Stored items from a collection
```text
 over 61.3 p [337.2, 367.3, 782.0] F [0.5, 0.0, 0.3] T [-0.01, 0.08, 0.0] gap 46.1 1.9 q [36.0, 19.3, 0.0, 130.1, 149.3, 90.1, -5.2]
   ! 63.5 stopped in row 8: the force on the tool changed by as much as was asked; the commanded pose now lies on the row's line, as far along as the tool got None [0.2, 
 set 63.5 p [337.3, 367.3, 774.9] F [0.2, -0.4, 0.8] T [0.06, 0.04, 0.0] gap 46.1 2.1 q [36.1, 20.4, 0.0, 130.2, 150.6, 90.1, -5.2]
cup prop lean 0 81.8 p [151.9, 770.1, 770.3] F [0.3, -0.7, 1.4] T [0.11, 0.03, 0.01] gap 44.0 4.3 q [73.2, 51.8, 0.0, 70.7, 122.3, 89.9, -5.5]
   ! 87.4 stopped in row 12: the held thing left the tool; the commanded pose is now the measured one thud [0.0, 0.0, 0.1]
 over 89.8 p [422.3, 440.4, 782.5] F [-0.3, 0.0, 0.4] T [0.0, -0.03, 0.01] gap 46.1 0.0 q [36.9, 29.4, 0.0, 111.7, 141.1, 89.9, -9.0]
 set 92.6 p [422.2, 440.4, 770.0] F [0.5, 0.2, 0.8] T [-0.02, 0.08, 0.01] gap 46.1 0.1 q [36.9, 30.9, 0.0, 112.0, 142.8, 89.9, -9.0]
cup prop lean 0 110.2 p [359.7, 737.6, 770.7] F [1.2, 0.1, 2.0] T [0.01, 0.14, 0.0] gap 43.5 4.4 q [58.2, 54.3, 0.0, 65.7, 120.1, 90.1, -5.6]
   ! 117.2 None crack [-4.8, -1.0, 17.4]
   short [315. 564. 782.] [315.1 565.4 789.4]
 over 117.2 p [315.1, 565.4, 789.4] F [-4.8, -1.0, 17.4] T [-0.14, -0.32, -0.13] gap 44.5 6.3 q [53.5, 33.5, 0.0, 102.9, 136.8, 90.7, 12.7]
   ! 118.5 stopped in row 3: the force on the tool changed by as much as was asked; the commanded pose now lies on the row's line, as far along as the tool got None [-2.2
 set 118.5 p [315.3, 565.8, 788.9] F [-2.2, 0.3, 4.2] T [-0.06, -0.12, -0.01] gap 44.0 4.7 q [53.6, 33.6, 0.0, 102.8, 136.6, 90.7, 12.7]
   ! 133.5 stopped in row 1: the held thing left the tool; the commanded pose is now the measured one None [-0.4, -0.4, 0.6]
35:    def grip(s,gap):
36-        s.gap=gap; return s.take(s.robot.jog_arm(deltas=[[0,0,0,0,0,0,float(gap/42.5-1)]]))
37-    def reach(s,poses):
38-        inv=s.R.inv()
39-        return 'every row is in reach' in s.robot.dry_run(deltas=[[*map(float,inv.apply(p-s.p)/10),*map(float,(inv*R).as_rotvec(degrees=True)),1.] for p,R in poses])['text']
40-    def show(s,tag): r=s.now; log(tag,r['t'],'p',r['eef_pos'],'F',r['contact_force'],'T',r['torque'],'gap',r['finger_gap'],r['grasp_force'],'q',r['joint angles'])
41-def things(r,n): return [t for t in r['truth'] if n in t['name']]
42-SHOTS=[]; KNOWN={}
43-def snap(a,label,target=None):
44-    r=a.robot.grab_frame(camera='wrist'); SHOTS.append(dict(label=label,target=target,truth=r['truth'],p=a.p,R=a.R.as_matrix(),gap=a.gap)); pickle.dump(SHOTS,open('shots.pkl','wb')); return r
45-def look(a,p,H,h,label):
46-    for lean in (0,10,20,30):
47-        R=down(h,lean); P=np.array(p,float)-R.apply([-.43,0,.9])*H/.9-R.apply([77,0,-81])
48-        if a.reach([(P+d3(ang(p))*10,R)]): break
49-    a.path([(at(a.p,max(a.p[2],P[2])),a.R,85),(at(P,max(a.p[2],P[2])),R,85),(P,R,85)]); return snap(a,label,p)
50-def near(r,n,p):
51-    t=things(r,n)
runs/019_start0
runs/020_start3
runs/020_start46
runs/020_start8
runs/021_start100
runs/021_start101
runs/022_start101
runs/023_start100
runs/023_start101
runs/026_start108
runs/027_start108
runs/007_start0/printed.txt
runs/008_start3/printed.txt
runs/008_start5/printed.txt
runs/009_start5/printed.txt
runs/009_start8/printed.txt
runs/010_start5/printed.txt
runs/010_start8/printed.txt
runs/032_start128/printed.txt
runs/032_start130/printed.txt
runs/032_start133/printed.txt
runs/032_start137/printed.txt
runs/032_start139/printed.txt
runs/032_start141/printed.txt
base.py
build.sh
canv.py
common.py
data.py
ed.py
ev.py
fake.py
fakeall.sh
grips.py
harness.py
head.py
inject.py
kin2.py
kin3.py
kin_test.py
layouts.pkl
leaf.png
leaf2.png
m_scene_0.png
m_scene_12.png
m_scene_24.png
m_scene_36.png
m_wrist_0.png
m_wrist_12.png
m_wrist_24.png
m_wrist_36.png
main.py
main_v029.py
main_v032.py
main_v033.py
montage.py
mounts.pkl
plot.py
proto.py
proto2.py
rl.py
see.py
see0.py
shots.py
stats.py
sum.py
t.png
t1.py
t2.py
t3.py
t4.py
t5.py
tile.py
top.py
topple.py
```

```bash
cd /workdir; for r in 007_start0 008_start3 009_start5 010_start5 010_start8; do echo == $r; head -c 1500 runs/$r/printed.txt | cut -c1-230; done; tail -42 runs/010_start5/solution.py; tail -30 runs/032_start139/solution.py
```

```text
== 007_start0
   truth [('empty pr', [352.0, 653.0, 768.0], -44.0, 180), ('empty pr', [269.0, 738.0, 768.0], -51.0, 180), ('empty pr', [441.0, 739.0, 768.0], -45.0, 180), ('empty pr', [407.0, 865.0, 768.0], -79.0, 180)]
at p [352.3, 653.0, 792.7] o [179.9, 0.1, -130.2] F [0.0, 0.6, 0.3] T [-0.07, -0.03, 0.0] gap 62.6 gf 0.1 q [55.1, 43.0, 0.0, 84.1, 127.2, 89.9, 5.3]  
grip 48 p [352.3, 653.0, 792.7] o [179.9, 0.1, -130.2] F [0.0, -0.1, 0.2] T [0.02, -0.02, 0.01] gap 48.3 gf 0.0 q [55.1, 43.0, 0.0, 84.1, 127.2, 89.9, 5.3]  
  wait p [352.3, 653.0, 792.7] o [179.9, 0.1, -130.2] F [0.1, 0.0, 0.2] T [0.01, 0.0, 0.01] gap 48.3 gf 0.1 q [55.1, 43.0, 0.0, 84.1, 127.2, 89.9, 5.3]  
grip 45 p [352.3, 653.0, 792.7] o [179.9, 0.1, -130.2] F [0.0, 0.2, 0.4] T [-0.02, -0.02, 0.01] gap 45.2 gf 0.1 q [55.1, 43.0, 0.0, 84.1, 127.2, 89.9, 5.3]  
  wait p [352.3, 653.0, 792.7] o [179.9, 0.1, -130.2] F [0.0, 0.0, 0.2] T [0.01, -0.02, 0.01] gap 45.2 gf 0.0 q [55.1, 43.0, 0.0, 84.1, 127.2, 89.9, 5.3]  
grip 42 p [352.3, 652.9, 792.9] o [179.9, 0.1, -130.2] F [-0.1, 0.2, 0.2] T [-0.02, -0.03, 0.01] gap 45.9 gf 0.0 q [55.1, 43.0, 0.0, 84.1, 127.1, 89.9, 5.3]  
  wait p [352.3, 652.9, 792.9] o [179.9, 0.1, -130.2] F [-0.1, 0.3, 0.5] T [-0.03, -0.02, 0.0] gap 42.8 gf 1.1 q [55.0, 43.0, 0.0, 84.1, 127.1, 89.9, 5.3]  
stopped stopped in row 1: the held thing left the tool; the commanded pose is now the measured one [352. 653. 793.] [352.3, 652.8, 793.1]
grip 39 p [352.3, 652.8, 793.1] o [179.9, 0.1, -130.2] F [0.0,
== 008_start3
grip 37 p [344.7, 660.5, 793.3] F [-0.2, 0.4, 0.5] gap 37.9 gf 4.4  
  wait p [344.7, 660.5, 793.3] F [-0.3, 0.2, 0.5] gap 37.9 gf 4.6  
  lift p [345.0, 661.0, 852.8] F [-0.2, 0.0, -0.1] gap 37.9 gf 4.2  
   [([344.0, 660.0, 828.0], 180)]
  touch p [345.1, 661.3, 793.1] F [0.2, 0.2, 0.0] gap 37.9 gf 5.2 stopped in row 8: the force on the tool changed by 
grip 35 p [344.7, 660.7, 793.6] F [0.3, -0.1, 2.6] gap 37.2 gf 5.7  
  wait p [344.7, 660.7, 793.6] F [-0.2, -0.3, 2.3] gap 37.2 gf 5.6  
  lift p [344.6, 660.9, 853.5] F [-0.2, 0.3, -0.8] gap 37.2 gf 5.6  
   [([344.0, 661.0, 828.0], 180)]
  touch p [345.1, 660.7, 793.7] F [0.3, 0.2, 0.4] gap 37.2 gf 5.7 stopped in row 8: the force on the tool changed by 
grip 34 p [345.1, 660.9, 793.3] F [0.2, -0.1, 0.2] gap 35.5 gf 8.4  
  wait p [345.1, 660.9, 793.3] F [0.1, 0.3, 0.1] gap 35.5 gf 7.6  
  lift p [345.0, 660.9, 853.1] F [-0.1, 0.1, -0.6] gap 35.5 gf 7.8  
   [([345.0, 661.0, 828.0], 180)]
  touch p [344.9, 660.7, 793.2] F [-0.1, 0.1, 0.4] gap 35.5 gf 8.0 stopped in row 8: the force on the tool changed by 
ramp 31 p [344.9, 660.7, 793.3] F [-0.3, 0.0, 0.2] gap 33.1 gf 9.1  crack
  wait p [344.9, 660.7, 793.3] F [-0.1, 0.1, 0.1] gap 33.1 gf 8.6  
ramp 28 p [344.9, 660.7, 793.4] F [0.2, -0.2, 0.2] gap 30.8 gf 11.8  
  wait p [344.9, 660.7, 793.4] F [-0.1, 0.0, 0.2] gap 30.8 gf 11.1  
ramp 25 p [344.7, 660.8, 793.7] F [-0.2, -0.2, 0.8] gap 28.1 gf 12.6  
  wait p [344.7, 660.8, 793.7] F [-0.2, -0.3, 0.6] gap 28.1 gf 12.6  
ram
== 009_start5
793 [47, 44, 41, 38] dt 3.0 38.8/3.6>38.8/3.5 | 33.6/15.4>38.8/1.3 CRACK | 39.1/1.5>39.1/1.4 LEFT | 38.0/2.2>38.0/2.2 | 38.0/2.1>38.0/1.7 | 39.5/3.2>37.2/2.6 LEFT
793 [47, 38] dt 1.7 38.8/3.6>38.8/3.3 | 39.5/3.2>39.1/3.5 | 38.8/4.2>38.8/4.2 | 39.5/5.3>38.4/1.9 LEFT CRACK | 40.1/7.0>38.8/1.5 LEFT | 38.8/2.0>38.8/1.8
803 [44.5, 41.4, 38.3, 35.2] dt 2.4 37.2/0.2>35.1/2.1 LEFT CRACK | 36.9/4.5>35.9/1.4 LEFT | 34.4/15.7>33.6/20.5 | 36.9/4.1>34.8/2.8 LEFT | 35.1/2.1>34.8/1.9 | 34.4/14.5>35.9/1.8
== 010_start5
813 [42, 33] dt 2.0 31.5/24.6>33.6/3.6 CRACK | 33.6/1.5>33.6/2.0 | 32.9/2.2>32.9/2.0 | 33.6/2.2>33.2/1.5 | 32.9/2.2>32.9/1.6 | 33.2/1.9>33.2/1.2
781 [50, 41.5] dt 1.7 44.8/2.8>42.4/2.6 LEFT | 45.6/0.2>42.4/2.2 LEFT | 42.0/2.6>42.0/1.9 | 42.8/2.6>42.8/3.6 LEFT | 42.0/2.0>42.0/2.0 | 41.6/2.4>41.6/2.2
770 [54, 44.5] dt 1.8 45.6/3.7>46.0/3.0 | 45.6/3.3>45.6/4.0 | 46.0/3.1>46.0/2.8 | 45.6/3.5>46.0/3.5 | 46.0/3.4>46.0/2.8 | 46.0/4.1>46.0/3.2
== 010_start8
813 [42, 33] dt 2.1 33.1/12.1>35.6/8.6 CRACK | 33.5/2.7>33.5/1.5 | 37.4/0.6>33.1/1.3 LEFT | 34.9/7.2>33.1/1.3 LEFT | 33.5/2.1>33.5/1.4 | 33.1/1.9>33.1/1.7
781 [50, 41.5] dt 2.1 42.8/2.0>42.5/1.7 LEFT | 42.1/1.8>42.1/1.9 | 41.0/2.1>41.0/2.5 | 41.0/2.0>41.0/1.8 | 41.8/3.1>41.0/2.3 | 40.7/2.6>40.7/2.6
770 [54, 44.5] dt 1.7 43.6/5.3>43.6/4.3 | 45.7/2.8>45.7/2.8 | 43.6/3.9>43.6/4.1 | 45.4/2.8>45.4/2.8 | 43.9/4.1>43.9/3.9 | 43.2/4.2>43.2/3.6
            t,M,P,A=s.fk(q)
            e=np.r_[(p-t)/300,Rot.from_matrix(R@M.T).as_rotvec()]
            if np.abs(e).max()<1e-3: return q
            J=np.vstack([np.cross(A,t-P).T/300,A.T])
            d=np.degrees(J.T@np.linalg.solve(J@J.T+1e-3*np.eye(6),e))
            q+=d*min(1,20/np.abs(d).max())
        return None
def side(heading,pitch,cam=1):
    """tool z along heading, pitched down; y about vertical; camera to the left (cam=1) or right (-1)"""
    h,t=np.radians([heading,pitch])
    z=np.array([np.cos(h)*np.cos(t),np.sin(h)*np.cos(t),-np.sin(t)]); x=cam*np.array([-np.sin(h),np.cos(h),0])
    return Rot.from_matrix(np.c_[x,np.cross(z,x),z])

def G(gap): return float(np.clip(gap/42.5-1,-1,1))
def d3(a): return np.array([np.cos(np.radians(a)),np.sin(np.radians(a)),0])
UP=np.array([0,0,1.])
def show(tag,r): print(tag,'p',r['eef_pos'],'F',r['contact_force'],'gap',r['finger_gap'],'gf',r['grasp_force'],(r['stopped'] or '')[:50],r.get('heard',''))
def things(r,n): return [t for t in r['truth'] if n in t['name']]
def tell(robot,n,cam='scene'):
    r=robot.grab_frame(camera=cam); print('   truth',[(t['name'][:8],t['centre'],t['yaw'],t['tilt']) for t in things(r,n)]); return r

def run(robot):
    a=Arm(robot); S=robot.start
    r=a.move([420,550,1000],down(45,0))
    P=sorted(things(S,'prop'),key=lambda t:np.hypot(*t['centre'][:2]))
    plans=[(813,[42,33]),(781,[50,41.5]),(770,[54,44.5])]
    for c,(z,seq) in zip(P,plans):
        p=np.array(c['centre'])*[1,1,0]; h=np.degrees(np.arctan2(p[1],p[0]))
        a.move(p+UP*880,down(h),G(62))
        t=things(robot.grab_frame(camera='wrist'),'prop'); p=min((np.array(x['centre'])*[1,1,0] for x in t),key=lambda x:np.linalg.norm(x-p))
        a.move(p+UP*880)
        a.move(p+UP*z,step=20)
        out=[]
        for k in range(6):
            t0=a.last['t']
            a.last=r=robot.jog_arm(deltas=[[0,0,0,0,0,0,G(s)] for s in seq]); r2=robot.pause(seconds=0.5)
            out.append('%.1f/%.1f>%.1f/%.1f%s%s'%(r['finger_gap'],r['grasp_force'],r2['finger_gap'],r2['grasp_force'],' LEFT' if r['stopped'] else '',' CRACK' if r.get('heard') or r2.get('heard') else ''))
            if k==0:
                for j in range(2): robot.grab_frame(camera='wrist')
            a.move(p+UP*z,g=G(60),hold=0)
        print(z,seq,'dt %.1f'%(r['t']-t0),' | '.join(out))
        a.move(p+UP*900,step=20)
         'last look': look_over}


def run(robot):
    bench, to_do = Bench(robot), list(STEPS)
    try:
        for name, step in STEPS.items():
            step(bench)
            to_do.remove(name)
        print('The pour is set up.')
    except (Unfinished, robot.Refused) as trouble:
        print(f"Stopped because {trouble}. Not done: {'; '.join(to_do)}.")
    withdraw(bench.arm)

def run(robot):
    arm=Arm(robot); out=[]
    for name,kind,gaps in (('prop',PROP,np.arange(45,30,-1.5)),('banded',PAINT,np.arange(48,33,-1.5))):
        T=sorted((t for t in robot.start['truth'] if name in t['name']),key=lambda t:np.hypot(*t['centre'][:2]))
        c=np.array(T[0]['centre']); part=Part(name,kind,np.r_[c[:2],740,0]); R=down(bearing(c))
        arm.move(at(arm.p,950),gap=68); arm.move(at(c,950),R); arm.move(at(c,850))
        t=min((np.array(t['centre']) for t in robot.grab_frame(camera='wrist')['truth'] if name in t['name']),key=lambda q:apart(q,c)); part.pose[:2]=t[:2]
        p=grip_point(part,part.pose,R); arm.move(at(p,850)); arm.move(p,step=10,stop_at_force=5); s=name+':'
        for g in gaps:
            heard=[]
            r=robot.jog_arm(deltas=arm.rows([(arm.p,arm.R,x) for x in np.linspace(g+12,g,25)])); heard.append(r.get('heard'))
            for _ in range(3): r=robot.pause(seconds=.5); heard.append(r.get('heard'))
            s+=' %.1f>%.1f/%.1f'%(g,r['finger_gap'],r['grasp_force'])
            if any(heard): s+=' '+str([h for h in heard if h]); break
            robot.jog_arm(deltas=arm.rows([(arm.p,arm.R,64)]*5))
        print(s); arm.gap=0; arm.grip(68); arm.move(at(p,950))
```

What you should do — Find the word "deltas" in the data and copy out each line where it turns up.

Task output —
36-        s.gap=gap; return s.take(s.robot.jog_arm(deltas=[[0,0,0,0,0,0,float(gap/42.5-1)]]))
39-        return 'every row is in reach' in s.robot.dry_run(deltas=[[*map(float,inv.apply(p-s.p)/10),*map(float,(inv*R).as_rotvec(degrees=True)),1.] for p,R in poses])['text']
            a.last=r=robot.jog_arm(deltas=[[0,0,0,0,0,0,G(s)] for s in seq]); r2=robot.pause(seconds=0.5)
            r=robot.jog_arm(deltas=arm.rows([(arm.p,arm.R,x) for x in np.linspace(g+12,g,25)])); heard.append(r.get('heard'))
            robot.jog_arm(deltas=arm.rows([(arm.p,arm.R,64)]*5))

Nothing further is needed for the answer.